The only other risk associated with an LPI is an elevation of intraocular pressure immediately after the procedure is completed. The explosion disperses the iris tissue into the aqueous humor, which floats in the fluid, getting into and potentially clogging the sieve, the trabecular meshwork. When the amount of iris dispersed is small, and when the trabecular meshwork is normal, this usually has no effect on intraocular pressure. When the amount of tissue is larger and the trabecular meshwork is abnormal, as it is in some patients with glaucoma, then the meshwork is temporarily blocked and the intraocular pressure rises. This increase in intraocular pressure can almost always be blocked by treating the eye with an agent that makes the eye make less fluid at the time that the laser procedure is done.

 


 

Support Group to be Organized

 

Berte Stricker, a patient of Dr. L. Jay Katz of the Glaucoma Service staff, has volunteered to organize glaucoma patient support groups in the Philadelphia Metropolitan area.

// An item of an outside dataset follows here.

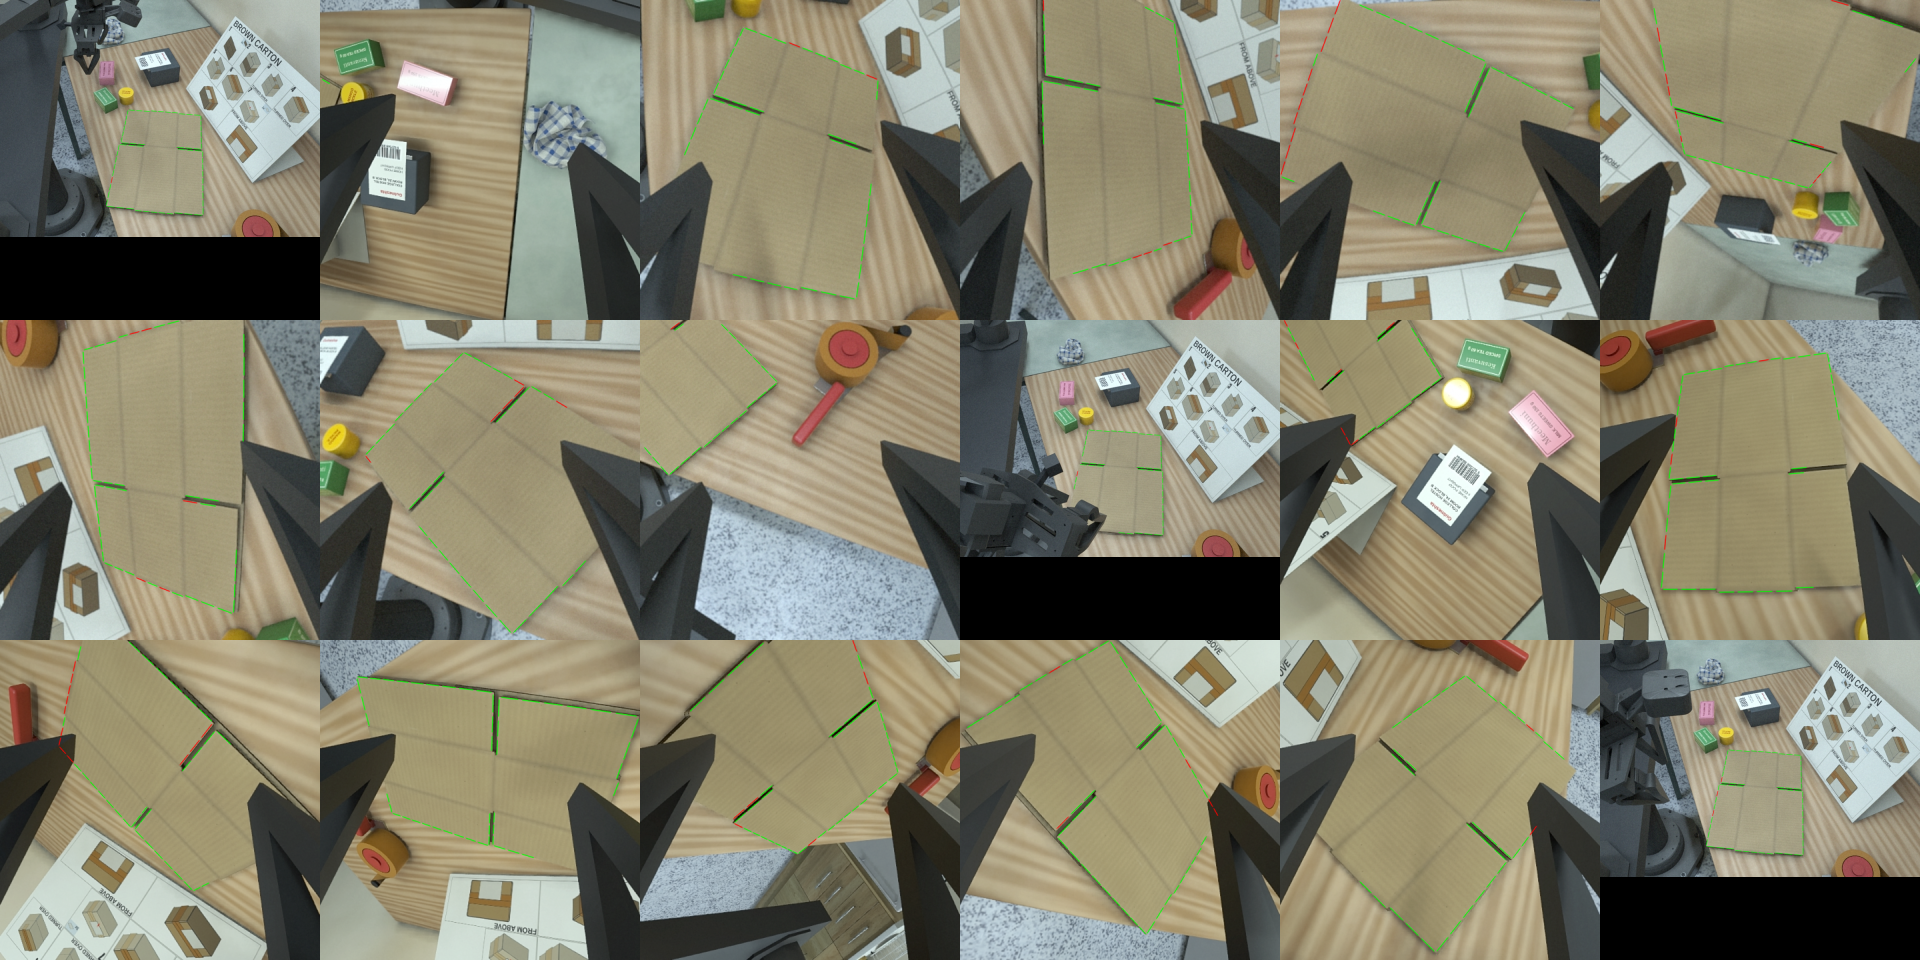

She invites others who are interested in helping her with this difficult but extremely important effort to call her at 215-568-0280.

 

The objectives of these support groups would be:

 

  1. To assist and support those with glaucoma, their families and friends.
  2. To educate, inform and help the general public become aware of glaucoma.
  3. To assist and/or participate in as many research activities as possible.

 

Individuals with a common "problem" such as glaucoma have found that by coming together, meeting and discussing their problems, they are able to expand their personal experiences and understand more about their own situations. In the case of glaucoma, this is very important!

 

Glaucoma patients know that the doctor can only go so far. Living with glaucoma is beyond what the doctor can do for the glaucoma patient and his/her family members. An extended "family" is needed to help not only the person with glaucoma, but also his/her family and friends.

 

Dr. Spaeth and the other physicians on the Glaucoma Service at Wills often stress the importance of glaucoma patients taking ultimate responsibility for their own health. Becoming a part of this support group initiative is a wonderful way of affirming the individual patient's own power to take control of his/her glaucoma. Such an affirmation in itself cannot help but have a powerful healing effect on the patient's life.